Отмечу еще одну черту патриотизма, свойственного современному интеллектуалу: ксенофобию. Ненависть к «человеку со стороны» (чужаку), неприятие его, презрение к тому, что «не мое». Все эти чувства, постоянные у народов и, вероятно, необходимые для их существования, усвоили в наши дни так называемые мыслящие люди и до того серьезно, без тени наивности претворяют в поступки, что это усвоение тем более достойно упоминания. Известно, с какой систематичностью сообщество немецких ученых вот уже пятьдесят лет провозглашает упадок всякой цивилизации, исключая созданную германской расой, и как в недавнем прошлом во Франции поклонники Ницше или Вагнера и даже Канта или Гёте третировались французами, претендовавшими на участие в духовной жизни[181]181
  Особенно примечательной была позиция философа Бутру. Ее осуждение и опровержение мы найдем у Ш. Андлера (Ch. Andler. Les Origines du pangermanisme, р. VIII).


[Закрыть]
. Насколько эта форма патриотизма нова у людей мыслящих, в особенности во Франции, убеждаешься, когда подумаешь о Ламартине, Викторе Гюго, Мишле, Прудоне, Ренане, – если сослаться на интеллектуалов-патриотов эпохи, непосредственно предшествующей интересующему нас периоду. Надо ли говорить, насколько и тут оживили страсть мирских усвоившие ее интеллектуалы?
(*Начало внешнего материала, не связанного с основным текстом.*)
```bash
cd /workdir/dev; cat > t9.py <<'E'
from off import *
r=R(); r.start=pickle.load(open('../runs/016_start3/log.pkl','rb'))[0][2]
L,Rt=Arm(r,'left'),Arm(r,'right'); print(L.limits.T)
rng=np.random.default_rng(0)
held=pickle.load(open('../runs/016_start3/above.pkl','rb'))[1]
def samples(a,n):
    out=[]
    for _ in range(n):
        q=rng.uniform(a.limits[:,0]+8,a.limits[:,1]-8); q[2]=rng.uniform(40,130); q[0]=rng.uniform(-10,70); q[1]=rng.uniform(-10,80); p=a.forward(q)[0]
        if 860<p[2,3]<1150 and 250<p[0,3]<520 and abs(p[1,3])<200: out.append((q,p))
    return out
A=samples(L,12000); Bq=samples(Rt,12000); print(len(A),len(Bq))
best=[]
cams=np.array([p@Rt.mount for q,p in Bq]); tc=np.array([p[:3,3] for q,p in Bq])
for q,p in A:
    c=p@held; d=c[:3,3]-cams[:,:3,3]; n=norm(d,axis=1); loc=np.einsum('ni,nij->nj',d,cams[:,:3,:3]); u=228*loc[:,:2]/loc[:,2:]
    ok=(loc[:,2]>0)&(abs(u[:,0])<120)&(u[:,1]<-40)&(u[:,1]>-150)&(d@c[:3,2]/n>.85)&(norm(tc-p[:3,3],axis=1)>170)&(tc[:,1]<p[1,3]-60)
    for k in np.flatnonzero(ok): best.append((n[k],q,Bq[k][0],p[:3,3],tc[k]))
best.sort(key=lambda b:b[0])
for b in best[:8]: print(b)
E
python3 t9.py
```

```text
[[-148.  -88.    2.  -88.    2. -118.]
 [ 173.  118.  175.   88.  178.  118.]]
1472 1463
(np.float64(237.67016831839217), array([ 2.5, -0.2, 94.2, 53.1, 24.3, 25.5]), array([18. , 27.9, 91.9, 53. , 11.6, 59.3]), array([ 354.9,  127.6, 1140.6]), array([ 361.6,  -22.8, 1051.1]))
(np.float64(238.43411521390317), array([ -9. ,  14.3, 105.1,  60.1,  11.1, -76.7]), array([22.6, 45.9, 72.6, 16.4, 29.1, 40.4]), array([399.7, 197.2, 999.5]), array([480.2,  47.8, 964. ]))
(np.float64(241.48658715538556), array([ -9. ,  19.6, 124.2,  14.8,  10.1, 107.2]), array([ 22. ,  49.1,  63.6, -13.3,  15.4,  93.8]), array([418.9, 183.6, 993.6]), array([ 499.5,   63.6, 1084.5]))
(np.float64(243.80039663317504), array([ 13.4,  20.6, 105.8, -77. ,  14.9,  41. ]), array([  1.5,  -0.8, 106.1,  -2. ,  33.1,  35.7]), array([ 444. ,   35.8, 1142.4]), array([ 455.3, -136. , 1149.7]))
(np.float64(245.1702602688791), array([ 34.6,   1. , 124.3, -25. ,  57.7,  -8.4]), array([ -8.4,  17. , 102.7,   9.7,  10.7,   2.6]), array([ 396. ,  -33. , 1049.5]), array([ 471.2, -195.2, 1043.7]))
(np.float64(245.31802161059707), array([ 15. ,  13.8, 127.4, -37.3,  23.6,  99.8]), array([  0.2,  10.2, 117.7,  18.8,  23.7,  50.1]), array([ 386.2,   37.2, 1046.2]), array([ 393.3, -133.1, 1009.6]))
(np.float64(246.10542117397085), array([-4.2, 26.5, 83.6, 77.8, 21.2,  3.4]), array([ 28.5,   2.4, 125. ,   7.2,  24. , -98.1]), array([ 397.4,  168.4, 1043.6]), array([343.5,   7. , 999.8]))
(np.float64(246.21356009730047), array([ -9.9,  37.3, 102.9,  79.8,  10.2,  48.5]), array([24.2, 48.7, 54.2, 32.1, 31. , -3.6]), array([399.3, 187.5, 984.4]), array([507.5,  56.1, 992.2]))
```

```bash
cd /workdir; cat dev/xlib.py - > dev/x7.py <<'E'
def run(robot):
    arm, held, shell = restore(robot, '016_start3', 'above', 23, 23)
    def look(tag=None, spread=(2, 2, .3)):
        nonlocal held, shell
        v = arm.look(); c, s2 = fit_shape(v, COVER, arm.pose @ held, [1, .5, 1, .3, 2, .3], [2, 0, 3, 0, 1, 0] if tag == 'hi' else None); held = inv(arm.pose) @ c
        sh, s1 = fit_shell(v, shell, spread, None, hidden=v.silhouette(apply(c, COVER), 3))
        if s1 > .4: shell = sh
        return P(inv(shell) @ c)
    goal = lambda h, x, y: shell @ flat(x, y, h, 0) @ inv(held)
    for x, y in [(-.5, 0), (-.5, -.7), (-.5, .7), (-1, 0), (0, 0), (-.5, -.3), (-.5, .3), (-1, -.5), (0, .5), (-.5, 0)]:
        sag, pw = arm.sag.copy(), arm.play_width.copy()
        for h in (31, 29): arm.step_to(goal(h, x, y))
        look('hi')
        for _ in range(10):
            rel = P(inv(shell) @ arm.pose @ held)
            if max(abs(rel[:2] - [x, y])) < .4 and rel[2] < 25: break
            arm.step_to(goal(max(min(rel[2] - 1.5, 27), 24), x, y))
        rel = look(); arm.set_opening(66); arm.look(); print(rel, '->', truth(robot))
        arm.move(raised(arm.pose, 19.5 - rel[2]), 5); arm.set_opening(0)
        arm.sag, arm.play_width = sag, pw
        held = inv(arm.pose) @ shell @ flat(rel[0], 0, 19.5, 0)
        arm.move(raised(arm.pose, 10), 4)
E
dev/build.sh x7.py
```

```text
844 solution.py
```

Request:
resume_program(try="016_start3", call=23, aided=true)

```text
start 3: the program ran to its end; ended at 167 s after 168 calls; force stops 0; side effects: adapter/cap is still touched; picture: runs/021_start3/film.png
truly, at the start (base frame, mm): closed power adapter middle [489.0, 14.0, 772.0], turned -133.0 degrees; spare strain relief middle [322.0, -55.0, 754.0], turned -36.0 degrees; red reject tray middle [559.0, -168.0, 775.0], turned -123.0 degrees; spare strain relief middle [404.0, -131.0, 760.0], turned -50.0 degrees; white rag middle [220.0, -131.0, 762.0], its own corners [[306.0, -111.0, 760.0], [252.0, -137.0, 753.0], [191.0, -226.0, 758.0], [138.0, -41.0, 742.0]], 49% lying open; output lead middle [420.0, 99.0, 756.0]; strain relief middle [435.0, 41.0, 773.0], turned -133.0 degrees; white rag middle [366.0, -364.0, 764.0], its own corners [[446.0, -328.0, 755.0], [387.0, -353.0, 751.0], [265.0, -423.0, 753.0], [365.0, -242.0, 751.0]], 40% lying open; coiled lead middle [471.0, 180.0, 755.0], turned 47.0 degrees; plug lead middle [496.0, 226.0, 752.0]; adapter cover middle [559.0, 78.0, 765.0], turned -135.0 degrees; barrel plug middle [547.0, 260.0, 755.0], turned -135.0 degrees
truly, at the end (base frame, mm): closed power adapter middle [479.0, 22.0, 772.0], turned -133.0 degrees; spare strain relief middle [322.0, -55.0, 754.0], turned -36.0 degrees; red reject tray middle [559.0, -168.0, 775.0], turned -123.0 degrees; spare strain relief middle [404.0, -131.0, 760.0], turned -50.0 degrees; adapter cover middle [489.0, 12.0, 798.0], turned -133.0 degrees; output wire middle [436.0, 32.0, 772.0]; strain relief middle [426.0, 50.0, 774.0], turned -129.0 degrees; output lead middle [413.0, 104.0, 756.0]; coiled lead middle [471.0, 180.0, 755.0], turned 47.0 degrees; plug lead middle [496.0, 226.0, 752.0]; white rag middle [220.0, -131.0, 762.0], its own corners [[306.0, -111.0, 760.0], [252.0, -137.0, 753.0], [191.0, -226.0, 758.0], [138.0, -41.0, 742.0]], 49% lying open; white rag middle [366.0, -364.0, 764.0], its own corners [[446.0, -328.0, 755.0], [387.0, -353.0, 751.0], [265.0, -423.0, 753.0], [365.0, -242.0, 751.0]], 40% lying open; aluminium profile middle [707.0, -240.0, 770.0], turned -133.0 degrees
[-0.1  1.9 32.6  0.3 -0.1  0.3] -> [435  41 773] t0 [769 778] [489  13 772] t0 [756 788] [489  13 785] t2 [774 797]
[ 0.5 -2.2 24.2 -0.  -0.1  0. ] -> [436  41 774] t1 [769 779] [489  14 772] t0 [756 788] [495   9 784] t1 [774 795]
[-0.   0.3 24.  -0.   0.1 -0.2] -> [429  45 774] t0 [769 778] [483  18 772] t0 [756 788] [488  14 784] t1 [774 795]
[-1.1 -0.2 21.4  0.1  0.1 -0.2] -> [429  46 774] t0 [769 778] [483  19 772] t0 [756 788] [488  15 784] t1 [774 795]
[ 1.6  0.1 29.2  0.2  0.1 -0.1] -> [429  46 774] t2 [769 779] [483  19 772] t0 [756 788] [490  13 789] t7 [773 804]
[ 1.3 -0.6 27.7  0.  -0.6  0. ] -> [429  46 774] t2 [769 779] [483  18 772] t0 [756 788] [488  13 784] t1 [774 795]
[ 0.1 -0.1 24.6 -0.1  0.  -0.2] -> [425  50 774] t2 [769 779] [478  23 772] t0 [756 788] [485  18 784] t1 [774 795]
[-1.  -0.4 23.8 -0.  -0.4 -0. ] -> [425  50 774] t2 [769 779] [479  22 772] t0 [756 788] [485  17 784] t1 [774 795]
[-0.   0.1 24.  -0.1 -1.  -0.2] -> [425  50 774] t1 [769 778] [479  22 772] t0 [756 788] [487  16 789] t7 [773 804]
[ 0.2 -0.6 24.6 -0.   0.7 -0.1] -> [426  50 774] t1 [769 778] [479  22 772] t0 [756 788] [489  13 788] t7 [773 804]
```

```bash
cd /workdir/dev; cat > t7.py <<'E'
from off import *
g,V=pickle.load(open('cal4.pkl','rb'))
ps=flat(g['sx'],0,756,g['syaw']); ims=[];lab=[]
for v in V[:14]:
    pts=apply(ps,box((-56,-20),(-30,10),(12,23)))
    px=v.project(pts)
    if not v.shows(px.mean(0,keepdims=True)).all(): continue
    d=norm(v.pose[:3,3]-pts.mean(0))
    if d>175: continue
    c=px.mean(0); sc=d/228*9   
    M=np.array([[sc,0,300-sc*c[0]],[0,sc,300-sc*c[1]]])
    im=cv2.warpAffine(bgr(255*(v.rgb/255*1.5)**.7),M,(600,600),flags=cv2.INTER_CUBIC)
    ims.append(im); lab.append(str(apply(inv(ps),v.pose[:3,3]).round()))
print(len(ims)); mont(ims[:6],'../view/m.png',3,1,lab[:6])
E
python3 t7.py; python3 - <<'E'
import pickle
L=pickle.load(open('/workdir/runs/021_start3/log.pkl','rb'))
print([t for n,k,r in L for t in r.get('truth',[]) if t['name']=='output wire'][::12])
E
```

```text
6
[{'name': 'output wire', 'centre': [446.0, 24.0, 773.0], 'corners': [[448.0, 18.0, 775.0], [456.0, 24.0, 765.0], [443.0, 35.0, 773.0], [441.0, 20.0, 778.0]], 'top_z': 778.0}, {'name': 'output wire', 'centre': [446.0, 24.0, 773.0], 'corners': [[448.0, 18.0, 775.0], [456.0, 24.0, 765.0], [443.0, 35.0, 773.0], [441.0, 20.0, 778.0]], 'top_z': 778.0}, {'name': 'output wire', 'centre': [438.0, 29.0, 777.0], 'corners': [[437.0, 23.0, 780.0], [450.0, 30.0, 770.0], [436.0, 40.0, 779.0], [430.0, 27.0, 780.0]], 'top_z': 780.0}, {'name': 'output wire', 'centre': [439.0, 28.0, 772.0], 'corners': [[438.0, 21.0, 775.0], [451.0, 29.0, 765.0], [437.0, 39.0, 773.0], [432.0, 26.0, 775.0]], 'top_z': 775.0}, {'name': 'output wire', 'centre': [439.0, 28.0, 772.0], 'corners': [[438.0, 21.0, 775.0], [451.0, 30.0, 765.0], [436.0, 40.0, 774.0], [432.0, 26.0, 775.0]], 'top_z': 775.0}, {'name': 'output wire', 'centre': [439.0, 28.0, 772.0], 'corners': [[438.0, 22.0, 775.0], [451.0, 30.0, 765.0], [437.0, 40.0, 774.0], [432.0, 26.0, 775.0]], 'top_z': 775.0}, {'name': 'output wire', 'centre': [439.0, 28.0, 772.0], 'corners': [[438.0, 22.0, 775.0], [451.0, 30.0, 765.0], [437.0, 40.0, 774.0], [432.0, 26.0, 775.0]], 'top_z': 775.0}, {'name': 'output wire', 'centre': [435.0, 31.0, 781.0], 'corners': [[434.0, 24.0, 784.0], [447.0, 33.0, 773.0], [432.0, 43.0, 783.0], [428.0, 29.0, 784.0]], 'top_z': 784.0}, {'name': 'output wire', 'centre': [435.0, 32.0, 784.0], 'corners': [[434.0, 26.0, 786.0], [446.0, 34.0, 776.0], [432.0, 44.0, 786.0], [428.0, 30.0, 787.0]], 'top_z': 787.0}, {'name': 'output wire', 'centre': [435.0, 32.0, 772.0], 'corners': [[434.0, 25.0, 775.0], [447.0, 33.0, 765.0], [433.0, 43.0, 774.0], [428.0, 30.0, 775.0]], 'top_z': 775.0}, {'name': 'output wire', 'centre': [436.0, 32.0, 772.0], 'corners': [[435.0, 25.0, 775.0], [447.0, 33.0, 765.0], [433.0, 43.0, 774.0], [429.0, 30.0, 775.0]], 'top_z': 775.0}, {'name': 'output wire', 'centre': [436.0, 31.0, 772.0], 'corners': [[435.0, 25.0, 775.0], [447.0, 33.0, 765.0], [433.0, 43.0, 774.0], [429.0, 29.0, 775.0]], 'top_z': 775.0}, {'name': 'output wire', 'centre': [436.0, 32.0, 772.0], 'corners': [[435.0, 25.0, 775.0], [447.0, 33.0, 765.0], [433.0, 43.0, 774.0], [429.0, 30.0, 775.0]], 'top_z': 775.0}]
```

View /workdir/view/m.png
Нам растолкуют, что наблюдавшееся в последние полвека, и особенно в пять предвоенных лет, отношение других государств к нашей стране требовало от французов, которые хотели защитить свою нацию, величайшей национальной пристрастности и лишь те, кто поддался этому фанатизму, были подлинными патриотами. Мы не утверждаем обратное. Мы только говорим, что интеллектуалы, впавшие в такой фанатизм, изменили своему предназначению, ибо оно заключается в том, чтобы в противовес несправедливости, на которую обрекает народы поклонение земному, составлять корпорацию, поддерживающую единственный культ – культ истины и справедливости. Правда, эти новые интеллектуалы заявляют, что им неведомо, что такое справедливость, истина или другие «метафизические туманности»; что для них истинное определяется полезным, а справедливое – обстоятельствами. Все это высказывал еще Калликл, с тем, однако, различием, что он возбуждал негодование влиятельных мыслителей своей эпохи.

Следует признать, что в расположенности современного интеллектуала к патриотическому фанатизму первенство закрепилось за немецкими интеллектуалами. В то время, когда Лессинг, Шлегель, Фихте, Гёррес уже настраивались на безоглядное преклонение перед «всем немецким» и пренебрежение ко всему иноземному, французские интеллектуалы еще одухотворялись непреложной справедливостью к зарубежным культурам (недаром же романтики отличались космополитизмом), и это продолжалось долгие годы. Интеллектуал-националист – по существу, немецкое новоприобретение. Впрочем, мы нередко будем возвращаться к этой теме: моральные и политические позиции, занимаемые в последние пятьдесят лет европейскими интеллектуалами, имеют по большей части немецкое происхождение, и в духовной сфере Германия сейчас одержала в мире полную победу[182]182
  Сегодняшняя действительность дает еще больше оснований для такого утверждения. Признанные учители наших поэтов (сюрреалистов) – Новалис и Гёльдерлин; наши философы (экзистенциалисты) объявляют себя приверженцами Гуссерля и Хайдеггера; триумф ницшеанства стал подлинно мировым. (Прим. в изд. 1946 г.)


[Закрыть]
.

Можно сказать, что Германия, создав у себя интеллектуала-националиста и в результате получив наглядное прибавление силы, сделала этот тип необходимым и во всех других странах. В частности, неоспоримо, что Франция, как только Германия сформировала своих Моммзенов, обязана была сформировать своих Барресов, чтобы не уступать в национальном фанатизме и не ставить под угрозу собственное существование. Всякий француз, стремящийся поддержать свою нацию, должен радоваться при мысли, что за полстолетия Франция выработала литературу, националистическую до фанатизма. Но лучше бы, возвышаясь на какое-то время над своим интересом и соблюдая тем самым достоинство своей расы, французы печалились о том, что ход событий принуждает их радоваться подобным вещам.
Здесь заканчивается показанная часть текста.